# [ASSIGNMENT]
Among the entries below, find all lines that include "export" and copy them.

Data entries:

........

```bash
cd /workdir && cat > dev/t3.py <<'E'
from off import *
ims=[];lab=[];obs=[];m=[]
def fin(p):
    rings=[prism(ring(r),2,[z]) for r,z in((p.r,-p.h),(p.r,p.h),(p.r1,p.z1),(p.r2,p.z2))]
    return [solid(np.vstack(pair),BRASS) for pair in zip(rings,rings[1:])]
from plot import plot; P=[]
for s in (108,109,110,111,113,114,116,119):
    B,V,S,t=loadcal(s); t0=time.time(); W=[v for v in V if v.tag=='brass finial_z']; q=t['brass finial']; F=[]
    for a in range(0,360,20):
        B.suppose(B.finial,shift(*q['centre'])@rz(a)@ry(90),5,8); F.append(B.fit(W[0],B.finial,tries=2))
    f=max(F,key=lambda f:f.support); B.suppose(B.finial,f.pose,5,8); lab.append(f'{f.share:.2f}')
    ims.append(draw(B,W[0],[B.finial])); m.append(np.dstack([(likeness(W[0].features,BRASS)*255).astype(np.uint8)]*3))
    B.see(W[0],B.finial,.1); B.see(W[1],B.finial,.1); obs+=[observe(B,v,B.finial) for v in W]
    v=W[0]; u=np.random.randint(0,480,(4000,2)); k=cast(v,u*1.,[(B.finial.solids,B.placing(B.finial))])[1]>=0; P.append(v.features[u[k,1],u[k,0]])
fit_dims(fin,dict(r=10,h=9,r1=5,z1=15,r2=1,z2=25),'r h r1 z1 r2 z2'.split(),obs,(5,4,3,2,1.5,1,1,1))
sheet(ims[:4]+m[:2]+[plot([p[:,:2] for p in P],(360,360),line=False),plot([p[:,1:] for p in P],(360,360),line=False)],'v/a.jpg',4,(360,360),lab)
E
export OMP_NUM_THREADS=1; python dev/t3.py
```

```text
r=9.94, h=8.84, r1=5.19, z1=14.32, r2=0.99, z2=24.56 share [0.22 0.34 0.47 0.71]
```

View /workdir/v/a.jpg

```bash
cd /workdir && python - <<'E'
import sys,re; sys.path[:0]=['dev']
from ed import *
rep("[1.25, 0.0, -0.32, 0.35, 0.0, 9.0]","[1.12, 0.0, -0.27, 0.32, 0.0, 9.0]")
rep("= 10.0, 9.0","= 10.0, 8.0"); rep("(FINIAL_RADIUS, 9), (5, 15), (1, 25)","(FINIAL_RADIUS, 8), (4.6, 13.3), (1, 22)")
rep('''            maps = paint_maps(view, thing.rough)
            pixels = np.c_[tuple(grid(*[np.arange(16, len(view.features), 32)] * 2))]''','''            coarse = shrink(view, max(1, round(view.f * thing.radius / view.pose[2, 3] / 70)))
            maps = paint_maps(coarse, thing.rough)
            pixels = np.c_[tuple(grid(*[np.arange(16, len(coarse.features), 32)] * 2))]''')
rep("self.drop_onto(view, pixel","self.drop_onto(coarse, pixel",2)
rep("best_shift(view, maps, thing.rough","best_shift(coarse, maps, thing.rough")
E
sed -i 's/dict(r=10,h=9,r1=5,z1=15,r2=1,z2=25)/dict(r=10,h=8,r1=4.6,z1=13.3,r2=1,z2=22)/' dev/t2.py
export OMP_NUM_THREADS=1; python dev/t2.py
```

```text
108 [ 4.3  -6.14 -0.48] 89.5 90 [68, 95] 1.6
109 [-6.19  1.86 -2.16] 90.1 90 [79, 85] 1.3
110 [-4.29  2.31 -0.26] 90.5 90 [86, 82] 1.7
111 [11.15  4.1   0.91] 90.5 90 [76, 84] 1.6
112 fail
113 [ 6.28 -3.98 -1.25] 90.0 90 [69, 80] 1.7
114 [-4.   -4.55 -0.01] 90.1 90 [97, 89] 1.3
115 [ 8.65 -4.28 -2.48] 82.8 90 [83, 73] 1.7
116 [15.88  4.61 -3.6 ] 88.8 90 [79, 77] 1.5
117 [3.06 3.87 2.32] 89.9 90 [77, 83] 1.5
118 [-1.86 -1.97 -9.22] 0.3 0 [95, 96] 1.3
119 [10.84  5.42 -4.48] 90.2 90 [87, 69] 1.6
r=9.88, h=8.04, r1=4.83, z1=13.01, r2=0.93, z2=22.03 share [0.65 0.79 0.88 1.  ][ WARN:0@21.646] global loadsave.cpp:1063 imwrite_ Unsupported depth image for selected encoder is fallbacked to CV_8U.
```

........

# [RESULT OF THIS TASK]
export OMP_NUM_THREADS=1; python dev/t3.py
export OMP_NUM_THREADS=1; python dev/t2.py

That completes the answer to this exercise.